Abdominal deliveries in Africa: food for thought to scholars of the history of medicine

  • PMID: 2673530

Abdominal deliveries in Africa: food for thought to scholars of the history of medicine

V G Chipfakacha. Cent Afr J Med. 1989 Feb.

Abstract

The purpose of this article is to show the advancement in knowledge of cesarean sections among African traditional healers before the advent of colonialism and introduction of scientific medicine (allopathy) to Africa. The case mentioned below was witnessed by Robert W. Felkin, a Scottish medical anthropologist, in Uganda in 1879. Felkin subsequently wrote a medical dissertation on his observations, which he submitted to Marburg University, Deutsche Reich (now Federal Republic of Germany), in 1885.

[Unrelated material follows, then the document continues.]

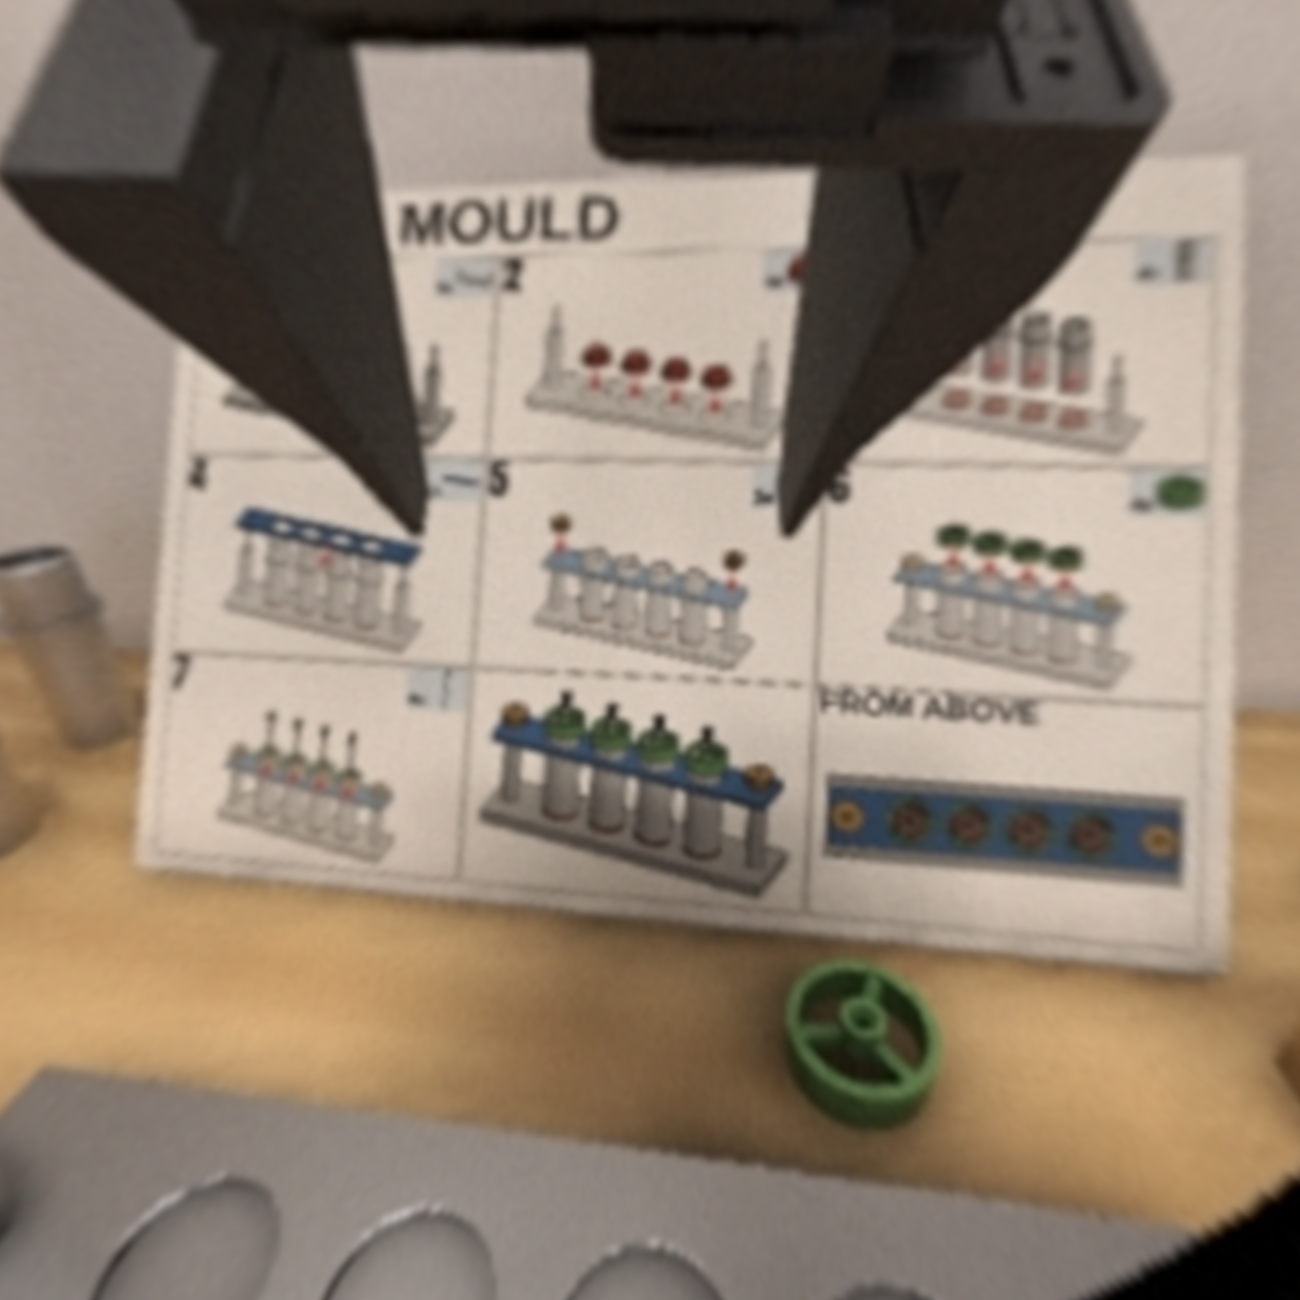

PIP: Robert Felkin, a Scottish medical anthropologist in Uganda in 1879, observed African medical achievements and used this information to write his medical dissertation. Caesarian sections have been performed since the reign in Rome of Numa Pompilius (715-672 B.C.), mainly on women who died late in pregnancy. The 1st Caesarian on a live patient was performed in 1610. Most patients (85%) died of hemorrhage or infection until 1882 when Sanger introduced longitudinal incision and uterine fundus sutures which greatly decreased the risk of hemorrhage. Poro introduced sterile surgical methods and decreased the risk of infection. Caesarians were performed in Africa much before colonization. A story of an abdominal delivery as performed by an African operator, is related in detail. Another incident of a black slave in America in 1869 performing abdominal surgery on herself is briefly mentioned. It is clear from the stories that medical knowledge was fairly advanced in Africa: cauterization of the bleeding points with a hot iron was used, dressing with a poultice to decrease risk of infection was standard, closing the incision with animal gut sutures, post operative suture removal, "anesthesia" with wine, and scrubbing with alcoholic beverages were all techniques used that are strikingly similar to "modern" surgical techniques.